A few months ago I posted about the first ever band that I was in - consisting of me, my brother and my grandad - and the concerts (to use the term at its loosest) that we used to perform on Saturday afternoons at the top of the stairs in my grandparents' house. (I hope I've got the apostrophe in the right place there.)
Fun and silliness in abundance was what I remember.
My grandad is long gone, over a decade and a half ago (he would be 100 were he still alive), and the house has been uninhabited for just over 18 months, since my grandmother was hospitalised. She's still around, but the level of care that she needs means that she could never return to that house. I fear, too, that it would unsettle her: somehow, I think, in her addled mind, she has reached some kind of uneasy truce with her present surroundings. Comfortable, but not home: never home.
Nor had I been in the house since she was taken to hospital. No reason to, for one thing, and in my mind I now pictured it as an empty shell. I thought little about the residue of memories, the ghosts that might lie in wait there should I turn the key, open the door and walk in.
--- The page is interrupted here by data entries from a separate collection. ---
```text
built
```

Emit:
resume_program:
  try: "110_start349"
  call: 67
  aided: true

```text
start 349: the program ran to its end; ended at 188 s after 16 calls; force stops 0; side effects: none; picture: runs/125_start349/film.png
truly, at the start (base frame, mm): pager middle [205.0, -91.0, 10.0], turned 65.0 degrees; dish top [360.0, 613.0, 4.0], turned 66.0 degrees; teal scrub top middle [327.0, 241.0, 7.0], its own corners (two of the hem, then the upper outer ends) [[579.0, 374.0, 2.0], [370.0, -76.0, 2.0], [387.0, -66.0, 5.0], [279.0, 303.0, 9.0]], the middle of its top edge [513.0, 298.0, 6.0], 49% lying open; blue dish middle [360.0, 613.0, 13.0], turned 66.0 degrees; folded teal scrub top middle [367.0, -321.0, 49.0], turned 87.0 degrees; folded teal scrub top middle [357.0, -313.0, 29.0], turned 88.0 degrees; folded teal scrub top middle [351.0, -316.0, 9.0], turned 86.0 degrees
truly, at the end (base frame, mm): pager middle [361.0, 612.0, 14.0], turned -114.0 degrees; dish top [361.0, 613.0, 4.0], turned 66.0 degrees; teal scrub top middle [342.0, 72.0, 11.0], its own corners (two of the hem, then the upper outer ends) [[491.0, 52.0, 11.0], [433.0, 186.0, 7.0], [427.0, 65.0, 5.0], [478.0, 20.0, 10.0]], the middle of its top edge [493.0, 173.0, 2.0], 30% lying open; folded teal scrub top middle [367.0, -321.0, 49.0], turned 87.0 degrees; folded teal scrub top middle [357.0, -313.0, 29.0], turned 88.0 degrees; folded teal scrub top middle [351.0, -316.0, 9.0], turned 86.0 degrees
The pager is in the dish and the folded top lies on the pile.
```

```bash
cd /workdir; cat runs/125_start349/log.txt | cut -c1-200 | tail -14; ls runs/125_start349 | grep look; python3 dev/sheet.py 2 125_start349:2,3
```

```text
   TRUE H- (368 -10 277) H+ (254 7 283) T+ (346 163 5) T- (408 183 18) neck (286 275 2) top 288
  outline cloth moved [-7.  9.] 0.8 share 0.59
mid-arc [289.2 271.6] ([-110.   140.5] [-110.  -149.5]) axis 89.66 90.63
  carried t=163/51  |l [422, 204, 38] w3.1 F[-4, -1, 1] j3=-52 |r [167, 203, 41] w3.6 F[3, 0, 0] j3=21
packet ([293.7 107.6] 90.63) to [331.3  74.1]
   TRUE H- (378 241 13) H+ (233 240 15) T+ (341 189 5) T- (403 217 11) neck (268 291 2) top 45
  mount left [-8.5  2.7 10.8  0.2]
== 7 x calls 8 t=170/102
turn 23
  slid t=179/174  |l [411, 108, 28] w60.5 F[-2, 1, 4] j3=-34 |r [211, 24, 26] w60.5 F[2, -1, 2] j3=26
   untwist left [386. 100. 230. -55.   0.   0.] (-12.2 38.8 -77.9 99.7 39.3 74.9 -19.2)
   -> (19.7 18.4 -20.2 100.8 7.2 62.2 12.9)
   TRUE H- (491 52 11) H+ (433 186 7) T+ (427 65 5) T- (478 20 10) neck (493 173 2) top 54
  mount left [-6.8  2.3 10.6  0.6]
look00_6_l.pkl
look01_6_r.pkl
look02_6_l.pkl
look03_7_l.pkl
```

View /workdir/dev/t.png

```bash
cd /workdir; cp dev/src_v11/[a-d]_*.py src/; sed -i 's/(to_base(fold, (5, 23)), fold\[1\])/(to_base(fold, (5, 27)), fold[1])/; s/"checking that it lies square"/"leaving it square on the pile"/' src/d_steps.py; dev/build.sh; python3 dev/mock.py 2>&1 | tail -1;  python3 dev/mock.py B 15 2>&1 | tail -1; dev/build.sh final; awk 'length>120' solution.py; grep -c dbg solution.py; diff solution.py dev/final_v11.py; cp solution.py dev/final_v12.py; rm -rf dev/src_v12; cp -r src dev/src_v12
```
It was put up for sale not so long ago. My mother has been there regularly to check for mail and to keep an eye on things which may need attention. On visiting my mother one weekend, I found myself accompanying her on the short walk up to this empty house to check on a faulty kitchen tap and to see if there was anything I could do to remedy it. There had already been a steady trickle (pun intended) of potential buyers for the property in the weeks leading up to this point.
Kitchen tap repaired (no I don't have any plumbing skills, it wasn't such a technical task), it occurred to me that this would surely be the last time I would ever set foot in the house. I didn't have much time since I would be heading to the station fairly shortly, so I asked my mother to wait just a moment before we left.
I'm glad I had no time to linger, actually, no time to indulge in sentimentality there and then. I was glad just to have a most perfunctory final wander around this house with my mind very much on the present. But I had to stop at the top of the stairs for just one moment longer, and to feel some quiet satisfaction that I was at the exact co-ordinates of the memory described in the post I linked to. Here's where it happened. Three and a half decades ago.
Yep.
Back down the stairs, back to my mother's, and then off to the station.
The house was sold the following day. I'm glad for that last little opportunity to return.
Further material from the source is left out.